Había pasado una eternidad desde la última vez que había…
Tolstoi
Llueve en París sobre las mesas redondas, como gotas, de las terrazas.
Hay una línea de agua entre las mesas vacías y el lugar donde se sienta la gente, vestida de negro, bajo el toldo rojo. Estas mesas son tan pequeñas que las conversaciones no tienen costuras, como los hilos de la trama de una misma tela. En París no se habla, se teje, se conversa, porque se escuchan unos a otros mientras toman un café con leche. Seis euros. Sin embargo la fruta es barata, y se vende en las aceras en unas tiendas de ultramarinos que poseen la belleza de las flores arvenses, y alegran en París la vista con el pan, los tarros, los quesos, los pasteles, el azul turquesa del escaparate. Después, das la vuelta, y está ahí mismo toda esa inmensidad que llena también el alma, porque todo lo que se ve en París, merece ser contemplado.
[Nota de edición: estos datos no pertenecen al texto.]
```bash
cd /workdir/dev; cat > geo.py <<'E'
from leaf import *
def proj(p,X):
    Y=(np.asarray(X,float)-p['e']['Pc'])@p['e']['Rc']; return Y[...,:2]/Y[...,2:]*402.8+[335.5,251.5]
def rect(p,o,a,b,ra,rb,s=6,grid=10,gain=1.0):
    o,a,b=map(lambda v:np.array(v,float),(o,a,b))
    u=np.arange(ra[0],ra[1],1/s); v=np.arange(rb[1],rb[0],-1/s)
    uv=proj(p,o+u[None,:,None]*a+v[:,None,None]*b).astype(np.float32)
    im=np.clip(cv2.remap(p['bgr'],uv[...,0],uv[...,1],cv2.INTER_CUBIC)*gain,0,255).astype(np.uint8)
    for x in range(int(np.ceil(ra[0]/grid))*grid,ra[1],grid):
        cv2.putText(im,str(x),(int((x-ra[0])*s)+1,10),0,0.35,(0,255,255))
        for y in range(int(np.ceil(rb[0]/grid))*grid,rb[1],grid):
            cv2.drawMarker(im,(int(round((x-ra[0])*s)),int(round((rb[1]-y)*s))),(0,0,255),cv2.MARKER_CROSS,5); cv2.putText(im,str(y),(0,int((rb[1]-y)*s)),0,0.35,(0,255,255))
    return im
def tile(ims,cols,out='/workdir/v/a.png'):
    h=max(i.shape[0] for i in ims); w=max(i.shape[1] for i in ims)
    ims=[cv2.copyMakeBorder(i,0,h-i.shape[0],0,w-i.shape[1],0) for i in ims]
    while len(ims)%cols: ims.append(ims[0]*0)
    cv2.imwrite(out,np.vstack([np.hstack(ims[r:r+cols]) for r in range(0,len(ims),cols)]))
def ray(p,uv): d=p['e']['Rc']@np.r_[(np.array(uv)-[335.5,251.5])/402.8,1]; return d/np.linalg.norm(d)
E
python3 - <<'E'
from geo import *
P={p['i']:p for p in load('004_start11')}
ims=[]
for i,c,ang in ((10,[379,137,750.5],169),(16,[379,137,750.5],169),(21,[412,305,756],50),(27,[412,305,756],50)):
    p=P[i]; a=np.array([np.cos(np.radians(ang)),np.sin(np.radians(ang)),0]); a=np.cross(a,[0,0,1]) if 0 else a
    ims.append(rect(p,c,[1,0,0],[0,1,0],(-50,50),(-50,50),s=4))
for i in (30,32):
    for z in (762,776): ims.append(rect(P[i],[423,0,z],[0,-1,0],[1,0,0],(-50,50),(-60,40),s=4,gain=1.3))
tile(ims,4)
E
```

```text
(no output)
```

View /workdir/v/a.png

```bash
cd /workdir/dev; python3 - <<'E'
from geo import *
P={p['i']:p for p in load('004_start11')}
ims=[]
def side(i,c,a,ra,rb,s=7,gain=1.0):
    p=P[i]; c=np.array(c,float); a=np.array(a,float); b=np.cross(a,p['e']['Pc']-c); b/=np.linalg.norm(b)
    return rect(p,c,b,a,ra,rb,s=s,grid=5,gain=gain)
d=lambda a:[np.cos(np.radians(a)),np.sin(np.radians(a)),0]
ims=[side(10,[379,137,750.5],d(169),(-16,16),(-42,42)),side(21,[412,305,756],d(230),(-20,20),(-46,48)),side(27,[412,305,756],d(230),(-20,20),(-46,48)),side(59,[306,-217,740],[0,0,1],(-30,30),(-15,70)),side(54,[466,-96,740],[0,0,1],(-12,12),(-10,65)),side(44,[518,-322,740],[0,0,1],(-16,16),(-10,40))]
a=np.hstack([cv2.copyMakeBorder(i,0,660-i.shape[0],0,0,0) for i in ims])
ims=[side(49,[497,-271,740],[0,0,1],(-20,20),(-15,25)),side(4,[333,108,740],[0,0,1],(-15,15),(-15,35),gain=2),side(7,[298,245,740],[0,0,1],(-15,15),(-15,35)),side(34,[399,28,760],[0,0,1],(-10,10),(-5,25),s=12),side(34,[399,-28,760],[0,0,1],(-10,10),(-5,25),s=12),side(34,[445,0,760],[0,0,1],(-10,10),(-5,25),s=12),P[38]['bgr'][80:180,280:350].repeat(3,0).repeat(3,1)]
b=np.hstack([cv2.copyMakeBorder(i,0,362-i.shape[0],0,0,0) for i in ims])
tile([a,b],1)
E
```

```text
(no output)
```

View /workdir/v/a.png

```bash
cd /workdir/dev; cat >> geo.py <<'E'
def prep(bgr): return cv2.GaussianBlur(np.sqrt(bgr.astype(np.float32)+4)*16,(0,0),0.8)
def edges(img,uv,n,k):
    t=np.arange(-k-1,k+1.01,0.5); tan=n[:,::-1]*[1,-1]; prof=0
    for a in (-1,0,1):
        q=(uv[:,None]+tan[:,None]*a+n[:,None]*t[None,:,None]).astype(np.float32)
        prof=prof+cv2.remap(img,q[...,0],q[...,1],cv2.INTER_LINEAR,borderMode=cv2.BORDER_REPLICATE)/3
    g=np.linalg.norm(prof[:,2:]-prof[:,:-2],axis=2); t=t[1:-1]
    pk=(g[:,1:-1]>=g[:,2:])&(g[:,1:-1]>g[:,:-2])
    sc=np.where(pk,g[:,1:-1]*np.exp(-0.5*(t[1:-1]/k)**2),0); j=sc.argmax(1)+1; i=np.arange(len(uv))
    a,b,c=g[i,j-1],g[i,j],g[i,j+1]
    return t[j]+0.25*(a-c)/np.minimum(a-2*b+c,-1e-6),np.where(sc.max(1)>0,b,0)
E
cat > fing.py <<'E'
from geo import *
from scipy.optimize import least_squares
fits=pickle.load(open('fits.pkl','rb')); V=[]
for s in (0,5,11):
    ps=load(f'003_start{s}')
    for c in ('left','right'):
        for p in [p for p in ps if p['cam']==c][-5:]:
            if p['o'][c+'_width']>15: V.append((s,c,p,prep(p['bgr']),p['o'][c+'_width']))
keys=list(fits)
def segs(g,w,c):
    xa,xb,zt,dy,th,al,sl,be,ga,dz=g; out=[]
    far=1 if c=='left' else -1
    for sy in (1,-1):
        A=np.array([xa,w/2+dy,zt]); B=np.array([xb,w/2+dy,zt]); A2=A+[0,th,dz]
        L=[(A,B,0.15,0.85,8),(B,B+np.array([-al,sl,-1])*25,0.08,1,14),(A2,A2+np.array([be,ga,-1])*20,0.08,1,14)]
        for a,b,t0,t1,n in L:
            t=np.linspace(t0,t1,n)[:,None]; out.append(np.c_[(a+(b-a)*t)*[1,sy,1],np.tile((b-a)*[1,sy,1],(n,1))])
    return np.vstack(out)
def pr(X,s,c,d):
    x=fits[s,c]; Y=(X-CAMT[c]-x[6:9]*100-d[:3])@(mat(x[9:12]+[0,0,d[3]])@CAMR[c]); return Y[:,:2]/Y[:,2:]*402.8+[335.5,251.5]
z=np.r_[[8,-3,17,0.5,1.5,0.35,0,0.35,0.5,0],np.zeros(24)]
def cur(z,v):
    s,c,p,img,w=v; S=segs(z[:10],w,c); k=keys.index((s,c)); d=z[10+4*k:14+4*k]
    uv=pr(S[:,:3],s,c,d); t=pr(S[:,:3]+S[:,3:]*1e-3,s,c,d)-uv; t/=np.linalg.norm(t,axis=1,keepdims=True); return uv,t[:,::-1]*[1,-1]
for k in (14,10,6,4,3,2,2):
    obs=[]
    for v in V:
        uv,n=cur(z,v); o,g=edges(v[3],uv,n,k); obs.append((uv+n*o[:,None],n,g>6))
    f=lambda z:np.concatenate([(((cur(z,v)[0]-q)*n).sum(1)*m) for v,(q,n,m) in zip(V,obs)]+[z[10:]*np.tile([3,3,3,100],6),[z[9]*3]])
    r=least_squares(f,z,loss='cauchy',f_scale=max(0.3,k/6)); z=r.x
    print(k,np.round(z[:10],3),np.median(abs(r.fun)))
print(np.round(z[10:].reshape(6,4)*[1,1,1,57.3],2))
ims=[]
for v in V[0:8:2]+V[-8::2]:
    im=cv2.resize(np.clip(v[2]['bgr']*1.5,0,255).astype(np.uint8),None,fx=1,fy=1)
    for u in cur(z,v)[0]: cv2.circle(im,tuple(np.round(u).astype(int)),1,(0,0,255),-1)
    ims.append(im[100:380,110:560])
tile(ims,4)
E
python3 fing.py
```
Si los pulmones necesitan aire puro, la vista necesita vistas puras, que no tienen por qué ser campestres, aunque en París los parques huelan a hierba, a río, y a tierra mojada. El alma, para llegar viva hasta la muerte, necesita de lo pequeño y de lo sublime, a partes iguales. Por eso en París el alma se ensancha.
Los nombres en las fachadas, «Aquí vivió Tolstói», los relojes, las iglesias, las puertas, el tiovivo, las bicicletas, el café, la vida. Llueve y hay la misma alegría en la calle que si estuviera soleado. Un murmullo sale de las terrazas. Se me antoja imposible que alguien pueda engañar a un pueblo que conversa de esta manera.
En París están acabando su floración los castaños de Indias. Las flores, al caer, se sientan en los bancos.